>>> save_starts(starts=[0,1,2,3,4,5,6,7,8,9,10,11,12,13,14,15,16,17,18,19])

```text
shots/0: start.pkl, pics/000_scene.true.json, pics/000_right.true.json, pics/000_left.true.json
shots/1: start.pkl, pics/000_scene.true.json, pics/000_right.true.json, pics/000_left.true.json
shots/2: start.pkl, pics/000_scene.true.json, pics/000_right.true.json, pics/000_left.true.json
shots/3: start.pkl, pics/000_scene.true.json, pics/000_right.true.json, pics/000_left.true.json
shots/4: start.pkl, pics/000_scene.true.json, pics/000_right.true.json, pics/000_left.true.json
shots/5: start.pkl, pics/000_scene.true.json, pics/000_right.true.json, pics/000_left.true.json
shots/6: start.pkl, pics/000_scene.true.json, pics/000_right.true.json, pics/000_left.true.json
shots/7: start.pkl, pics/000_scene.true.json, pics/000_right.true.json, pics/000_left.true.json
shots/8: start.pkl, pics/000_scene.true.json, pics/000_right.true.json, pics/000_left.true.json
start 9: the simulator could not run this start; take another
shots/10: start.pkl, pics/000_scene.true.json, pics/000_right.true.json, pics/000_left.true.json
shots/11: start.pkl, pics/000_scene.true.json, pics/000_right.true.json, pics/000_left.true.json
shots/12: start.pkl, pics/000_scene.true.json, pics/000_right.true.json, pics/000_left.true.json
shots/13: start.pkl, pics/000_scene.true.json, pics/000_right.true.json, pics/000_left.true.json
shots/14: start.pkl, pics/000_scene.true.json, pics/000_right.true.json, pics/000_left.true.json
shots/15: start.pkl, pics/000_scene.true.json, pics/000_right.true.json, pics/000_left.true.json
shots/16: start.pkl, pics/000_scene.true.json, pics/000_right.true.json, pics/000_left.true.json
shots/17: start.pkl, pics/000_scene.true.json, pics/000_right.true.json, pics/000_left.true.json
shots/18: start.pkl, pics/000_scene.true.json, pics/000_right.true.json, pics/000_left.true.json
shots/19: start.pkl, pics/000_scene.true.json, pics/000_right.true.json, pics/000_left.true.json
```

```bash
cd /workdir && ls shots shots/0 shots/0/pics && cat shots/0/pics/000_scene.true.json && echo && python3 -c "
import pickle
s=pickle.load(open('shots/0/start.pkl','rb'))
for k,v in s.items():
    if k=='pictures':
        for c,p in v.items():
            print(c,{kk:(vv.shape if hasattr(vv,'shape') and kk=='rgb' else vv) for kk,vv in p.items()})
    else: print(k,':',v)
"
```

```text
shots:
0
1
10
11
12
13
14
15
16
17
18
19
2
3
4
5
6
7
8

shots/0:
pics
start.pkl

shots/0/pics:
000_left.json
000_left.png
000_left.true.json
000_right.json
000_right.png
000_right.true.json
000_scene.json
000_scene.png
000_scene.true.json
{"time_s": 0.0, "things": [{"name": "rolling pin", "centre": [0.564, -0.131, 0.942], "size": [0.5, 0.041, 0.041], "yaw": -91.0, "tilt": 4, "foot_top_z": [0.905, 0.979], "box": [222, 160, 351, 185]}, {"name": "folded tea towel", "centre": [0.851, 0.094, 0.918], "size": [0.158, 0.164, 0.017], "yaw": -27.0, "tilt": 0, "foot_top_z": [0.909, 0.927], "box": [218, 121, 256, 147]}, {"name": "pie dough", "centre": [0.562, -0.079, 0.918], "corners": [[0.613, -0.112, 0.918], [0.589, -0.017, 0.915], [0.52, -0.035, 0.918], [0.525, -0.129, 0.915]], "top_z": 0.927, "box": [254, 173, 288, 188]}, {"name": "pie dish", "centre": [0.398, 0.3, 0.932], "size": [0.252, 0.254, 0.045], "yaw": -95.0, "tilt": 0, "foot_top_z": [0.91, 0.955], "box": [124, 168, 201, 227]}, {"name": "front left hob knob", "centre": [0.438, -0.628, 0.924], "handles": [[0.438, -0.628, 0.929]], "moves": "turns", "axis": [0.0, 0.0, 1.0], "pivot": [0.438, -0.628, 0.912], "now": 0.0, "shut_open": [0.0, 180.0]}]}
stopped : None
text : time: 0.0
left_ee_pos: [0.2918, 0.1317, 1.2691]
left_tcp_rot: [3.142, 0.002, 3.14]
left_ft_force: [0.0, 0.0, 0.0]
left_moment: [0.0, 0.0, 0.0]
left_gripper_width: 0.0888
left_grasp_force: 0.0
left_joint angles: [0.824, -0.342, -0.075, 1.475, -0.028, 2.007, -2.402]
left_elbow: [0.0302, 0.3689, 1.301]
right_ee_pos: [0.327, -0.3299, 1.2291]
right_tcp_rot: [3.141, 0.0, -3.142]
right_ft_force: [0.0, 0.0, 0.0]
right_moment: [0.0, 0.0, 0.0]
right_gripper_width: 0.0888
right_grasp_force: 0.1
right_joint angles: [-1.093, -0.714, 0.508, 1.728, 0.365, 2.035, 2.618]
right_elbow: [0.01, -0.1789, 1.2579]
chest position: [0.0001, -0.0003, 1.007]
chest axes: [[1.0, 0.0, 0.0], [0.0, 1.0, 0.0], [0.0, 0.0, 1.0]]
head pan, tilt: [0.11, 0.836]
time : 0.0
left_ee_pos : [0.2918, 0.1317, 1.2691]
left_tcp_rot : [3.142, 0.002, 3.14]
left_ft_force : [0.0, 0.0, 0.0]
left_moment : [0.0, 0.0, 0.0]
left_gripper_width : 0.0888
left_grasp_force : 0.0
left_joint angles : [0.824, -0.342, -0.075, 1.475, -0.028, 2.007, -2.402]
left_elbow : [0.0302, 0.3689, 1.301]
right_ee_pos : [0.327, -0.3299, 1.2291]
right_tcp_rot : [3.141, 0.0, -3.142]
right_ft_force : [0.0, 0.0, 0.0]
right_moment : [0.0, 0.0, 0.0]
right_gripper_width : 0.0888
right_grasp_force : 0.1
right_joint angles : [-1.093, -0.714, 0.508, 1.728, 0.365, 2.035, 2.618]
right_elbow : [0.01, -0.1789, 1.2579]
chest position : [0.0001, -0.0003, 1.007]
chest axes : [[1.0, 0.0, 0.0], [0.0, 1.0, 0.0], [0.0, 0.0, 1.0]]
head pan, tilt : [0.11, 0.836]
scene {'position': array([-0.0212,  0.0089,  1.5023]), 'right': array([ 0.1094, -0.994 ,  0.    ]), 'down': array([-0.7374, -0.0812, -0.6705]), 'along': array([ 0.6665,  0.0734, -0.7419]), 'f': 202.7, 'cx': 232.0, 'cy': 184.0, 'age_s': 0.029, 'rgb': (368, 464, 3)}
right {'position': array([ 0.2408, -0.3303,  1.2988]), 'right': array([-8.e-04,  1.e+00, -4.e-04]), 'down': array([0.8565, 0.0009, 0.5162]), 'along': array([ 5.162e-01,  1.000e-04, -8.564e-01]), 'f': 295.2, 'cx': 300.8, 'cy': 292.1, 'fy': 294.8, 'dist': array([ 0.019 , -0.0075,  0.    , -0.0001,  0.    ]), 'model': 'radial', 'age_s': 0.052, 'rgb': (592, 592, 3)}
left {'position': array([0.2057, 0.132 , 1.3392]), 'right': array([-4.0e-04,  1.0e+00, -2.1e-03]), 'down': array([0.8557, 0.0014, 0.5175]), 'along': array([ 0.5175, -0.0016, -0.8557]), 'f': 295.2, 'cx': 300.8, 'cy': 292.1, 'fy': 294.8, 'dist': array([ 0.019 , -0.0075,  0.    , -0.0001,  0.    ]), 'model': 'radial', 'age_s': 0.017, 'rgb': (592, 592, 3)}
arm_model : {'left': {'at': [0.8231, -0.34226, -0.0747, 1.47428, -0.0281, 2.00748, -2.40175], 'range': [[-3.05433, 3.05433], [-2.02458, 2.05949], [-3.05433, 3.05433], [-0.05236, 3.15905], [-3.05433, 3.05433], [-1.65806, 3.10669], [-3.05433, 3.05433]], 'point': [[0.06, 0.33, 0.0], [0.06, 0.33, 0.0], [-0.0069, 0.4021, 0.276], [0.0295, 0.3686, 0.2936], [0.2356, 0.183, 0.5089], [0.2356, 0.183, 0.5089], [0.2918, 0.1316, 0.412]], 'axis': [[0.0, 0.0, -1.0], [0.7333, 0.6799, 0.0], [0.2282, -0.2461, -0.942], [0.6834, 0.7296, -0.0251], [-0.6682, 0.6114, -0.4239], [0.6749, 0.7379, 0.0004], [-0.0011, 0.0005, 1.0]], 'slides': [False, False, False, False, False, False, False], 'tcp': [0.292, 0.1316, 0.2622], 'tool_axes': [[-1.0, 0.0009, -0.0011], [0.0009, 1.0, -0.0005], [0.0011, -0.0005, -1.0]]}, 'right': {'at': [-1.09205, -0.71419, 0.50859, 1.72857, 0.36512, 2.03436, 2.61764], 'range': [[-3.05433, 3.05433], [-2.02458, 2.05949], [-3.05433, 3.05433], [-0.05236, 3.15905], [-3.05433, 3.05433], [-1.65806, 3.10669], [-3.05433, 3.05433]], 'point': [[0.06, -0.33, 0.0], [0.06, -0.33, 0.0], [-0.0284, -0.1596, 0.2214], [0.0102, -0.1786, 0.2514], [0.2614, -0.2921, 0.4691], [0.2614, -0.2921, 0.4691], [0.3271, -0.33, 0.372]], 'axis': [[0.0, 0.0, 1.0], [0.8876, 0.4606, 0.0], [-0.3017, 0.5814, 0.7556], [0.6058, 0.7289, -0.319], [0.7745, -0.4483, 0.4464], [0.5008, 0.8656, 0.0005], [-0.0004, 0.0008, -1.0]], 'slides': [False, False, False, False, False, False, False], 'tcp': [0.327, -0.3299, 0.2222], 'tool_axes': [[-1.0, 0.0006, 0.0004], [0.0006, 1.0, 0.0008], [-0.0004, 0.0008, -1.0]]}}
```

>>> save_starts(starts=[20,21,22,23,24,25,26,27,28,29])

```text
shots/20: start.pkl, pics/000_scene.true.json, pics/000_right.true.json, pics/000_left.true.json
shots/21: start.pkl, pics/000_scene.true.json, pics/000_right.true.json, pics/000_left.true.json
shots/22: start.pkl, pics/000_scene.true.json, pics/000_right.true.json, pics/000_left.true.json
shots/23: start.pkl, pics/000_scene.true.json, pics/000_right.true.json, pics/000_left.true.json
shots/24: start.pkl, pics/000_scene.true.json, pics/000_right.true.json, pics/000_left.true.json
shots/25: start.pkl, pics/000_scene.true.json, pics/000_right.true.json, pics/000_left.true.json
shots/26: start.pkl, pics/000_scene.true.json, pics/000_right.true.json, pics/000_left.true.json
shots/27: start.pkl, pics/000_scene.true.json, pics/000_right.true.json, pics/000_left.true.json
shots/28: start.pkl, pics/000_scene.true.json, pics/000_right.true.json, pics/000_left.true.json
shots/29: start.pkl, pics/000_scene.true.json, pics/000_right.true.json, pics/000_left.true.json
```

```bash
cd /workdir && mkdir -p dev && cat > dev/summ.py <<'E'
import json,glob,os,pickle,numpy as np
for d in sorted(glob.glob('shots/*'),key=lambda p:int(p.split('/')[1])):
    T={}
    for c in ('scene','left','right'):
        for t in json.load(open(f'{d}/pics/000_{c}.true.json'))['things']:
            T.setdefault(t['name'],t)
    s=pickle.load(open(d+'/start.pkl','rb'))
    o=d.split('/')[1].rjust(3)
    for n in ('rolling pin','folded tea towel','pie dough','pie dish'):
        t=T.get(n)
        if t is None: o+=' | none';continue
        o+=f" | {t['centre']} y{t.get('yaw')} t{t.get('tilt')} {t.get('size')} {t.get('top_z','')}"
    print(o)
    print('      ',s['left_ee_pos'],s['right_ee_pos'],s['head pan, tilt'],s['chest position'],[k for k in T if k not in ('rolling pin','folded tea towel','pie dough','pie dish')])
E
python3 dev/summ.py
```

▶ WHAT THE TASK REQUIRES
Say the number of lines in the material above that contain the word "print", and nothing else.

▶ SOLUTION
4